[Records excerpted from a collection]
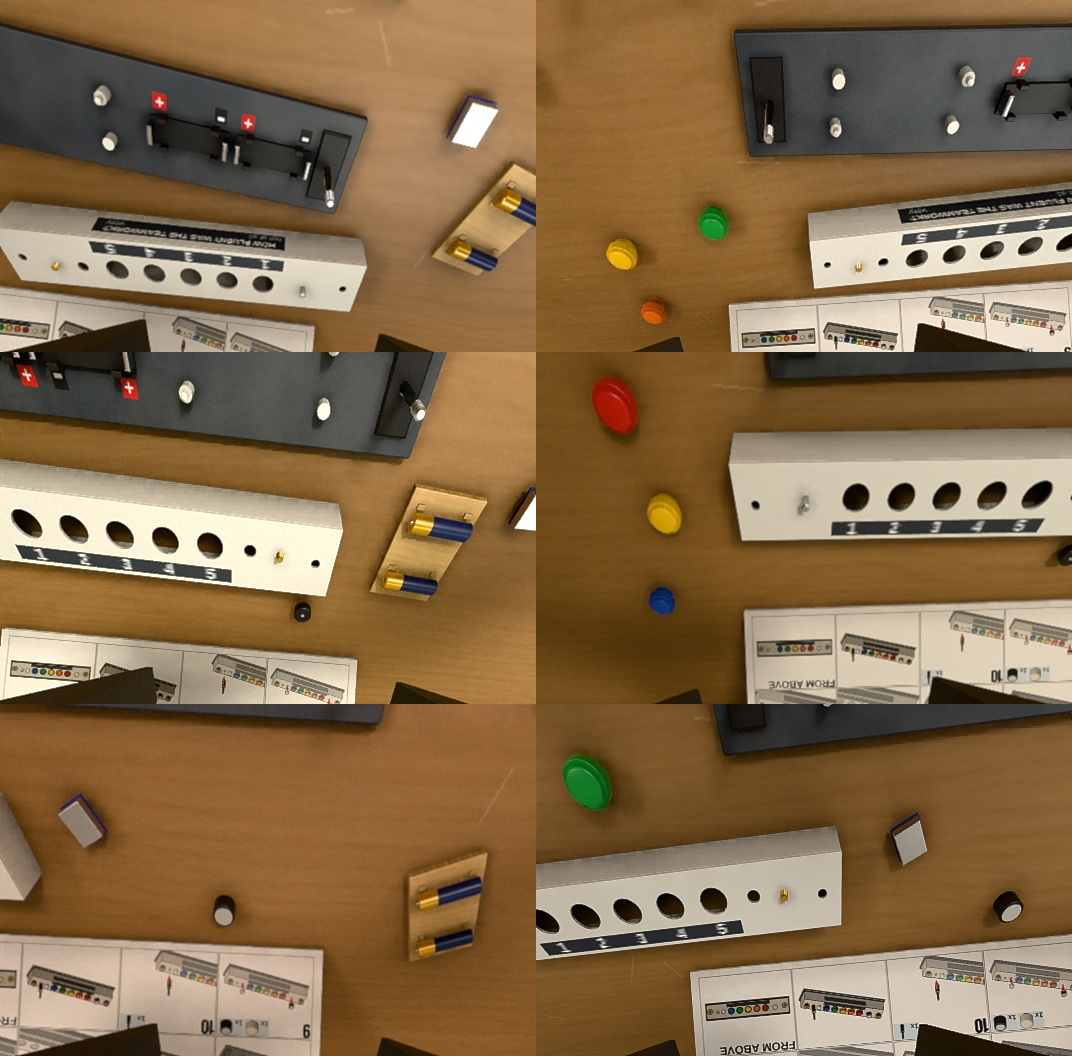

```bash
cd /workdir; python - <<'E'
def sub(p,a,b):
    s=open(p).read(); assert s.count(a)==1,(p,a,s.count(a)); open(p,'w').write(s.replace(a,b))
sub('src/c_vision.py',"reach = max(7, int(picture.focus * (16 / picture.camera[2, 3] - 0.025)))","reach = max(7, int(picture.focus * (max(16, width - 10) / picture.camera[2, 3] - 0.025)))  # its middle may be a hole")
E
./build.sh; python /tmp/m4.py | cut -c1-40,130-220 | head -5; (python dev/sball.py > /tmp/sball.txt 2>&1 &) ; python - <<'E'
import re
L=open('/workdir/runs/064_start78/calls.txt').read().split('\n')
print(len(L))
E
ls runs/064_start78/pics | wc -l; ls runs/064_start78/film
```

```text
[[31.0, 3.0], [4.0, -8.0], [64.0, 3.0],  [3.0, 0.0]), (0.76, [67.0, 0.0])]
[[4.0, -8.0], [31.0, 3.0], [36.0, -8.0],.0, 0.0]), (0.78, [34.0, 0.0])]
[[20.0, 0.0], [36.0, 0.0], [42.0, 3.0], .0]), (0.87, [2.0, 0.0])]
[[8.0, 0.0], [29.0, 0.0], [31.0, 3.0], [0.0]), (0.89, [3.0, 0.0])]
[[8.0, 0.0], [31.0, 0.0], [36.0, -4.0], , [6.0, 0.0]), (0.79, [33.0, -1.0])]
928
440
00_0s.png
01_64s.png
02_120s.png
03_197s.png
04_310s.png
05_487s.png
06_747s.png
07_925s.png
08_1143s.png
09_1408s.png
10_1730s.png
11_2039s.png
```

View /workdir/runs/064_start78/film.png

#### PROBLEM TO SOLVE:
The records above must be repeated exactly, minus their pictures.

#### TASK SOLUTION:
```bash
cd /workdir; python - <<'E'
def sub(p,a,b):
    s=open(p).read(); assert s.count(a)==1,(p,a,s.count(a)); open(p,'w').write(s.replace(a,b))
sub('src/c_vision.py',"reach = max(7, int(picture.focus * (16 / picture.camera[2, 3] - 0.025)))","reach = max(7, int(picture.focus * (max(16, width - 10) / picture.camera[2, 3] - 0.025)))  # its middle may be a hole")
E
./build.sh; python /tmp/m4.py | cut -c1-40,130-220 | head -5; (python dev/sball.py > /tmp/sball.txt 2>&1 &) ; python - <<'E'
import re
L=open('/workdir/runs/064_start78/calls.txt').read().split('\n')
print(len(L))
E
ls runs/064_start78/pics | wc -l; ls runs/064_start78/film
```

```text
[[31.0, 3.0], [4.0, -8.0], [64.0, 3.0],  [3.0, 0.0]), (0.76, [67.0, 0.0])]
[[4.0, -8.0], [31.0, 3.0], [36.0, -8.0],.0, 0.0]), (0.78, [34.0, 0.0])]
[[20.0, 0.0], [36.0, 0.0], [42.0, 3.0], .0]), (0.87, [2.0, 0.0])]
[[8.0, 0.0], [29.0, 0.0], [31.0, 3.0], [0.0]), (0.89, [3.0, 0.0])]
[[8.0, 0.0], [31.0, 0.0], [36.0, -4.0], , [6.0, 0.0]), (0.79, [33.0, -1.0])]
928
440
00_0s.png
01_64s.png
02_120s.png
03_197s.png
04_310s.png
05_487s.png
06_747s.png
07_925s.png
08_1143s.png
09_1408s.png
10_1730s.png
11_2039s.png
```

View /workdir/runs/064_start78/film.png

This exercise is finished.